Warum der Lkw-Verkehr Richtung Schlichten zwingend durch die Maybachstraße fließen muss, das erschließt sich ihm nicht: „Mir wäre ‘Anlieger frei’ am liebsten.“ Der Lkw-Verkehr könnte über die Johannesstraße geleitet werden – gerade auch zum auf dem Areal der Fuchshofschule geplanten neuen Wohngebiet.

Die Stadtverwaltung will das Durchfahrtsverbot noch einmal prüfen

Auch CDU-Rat Ingo Sombrutzki sieht in einem Lkw-Durchfahrtsverbot für die Maybachstraße überhaupt kein Problem, aber dann sollten die Lastwagen in Schorndorf auf den Hauptstraßen auch mit Tempo 50 unterwegs sein dürfen.

Regina Siller-Alsleben, die für den Verkehrsclub Deutschland (VCD) im Verkehrsbeirat sitzt, würde die Lastwagen indes weniger gern über die Johannesstraße leiten und stattdessen den Verkehr insgesamt verlangsamen, „durch Markierungen und wechselseitiges Parken“.

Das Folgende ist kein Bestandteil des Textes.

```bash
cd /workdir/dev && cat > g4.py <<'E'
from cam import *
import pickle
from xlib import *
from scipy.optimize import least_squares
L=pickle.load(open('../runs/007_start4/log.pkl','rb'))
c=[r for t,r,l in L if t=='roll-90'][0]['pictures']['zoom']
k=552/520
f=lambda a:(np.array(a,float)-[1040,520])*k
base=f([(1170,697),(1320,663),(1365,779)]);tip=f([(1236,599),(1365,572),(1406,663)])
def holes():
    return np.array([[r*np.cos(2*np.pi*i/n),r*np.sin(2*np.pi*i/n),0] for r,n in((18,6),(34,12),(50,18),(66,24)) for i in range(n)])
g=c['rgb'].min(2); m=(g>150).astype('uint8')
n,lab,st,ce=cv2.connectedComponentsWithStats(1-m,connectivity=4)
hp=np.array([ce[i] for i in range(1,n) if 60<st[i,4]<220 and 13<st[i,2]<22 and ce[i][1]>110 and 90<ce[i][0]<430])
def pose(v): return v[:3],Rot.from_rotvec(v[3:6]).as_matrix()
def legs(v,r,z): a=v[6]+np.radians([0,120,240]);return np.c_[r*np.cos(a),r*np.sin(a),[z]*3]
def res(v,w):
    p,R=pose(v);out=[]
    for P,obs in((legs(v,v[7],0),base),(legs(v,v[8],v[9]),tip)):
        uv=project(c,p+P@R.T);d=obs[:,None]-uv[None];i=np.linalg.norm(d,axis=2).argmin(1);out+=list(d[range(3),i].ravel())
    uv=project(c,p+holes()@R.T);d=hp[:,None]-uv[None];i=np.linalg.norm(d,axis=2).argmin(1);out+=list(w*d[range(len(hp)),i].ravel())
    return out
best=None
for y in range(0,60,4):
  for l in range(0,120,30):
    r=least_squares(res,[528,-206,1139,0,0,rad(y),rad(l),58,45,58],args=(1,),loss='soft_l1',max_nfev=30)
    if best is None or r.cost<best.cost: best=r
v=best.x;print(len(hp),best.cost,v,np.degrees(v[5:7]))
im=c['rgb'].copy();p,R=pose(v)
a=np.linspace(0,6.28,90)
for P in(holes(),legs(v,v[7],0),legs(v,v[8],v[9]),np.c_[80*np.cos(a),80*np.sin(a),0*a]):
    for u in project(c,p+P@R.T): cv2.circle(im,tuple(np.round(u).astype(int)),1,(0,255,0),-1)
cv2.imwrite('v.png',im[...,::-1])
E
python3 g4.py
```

So wie Grünen-Stadtrat Wilhelm Pesch. Er ist für bauliche Maßnahmen wie Fahrbahnmarkierungen: „Das bremst sehr wohl.“ Die Stadtverwaltung will jetzt das Durchfahrtsverbot für Lkw noch einmal prüfen.


Verkehrsbeirat

  • Vorsitzender des Verkehrsbeirats ist Erster Bürgermeister Edgar Hemmerich. Mitglied sind die Stadträte Ingo Sombrutzki (CDU), Marcel Kühnert (SPD), Konrad Hofer (FDP/FW), Wilhelm Pesch (Grüne) sowie Hanke Hemeling von der Lokalen Agenda 21, Regina Siller-Alsleben vom Verkehrsclub Deutschland (VCD) und Michael Meier vom ADFC Schorndorf. Von der Stadtverwaltung: Adrian Holl, Fachbereich Sicherheit und Ordnung, Jessica Pulzer, Fachbereich Sicherheit und Ordnung, Manfred Beier, Fachbereichsleiter Stadtentwicklung und Baurecht sowie Herbert Schuck, Fachbereichsleiter Tiefbau.
  • Für Waldtraut Gröger, die viele Jahre für die Kreisverkehrswacht Rems-Murr im Verkehrsbeirat gesessen ist, wird derzeit ein Nachfolger gesucht.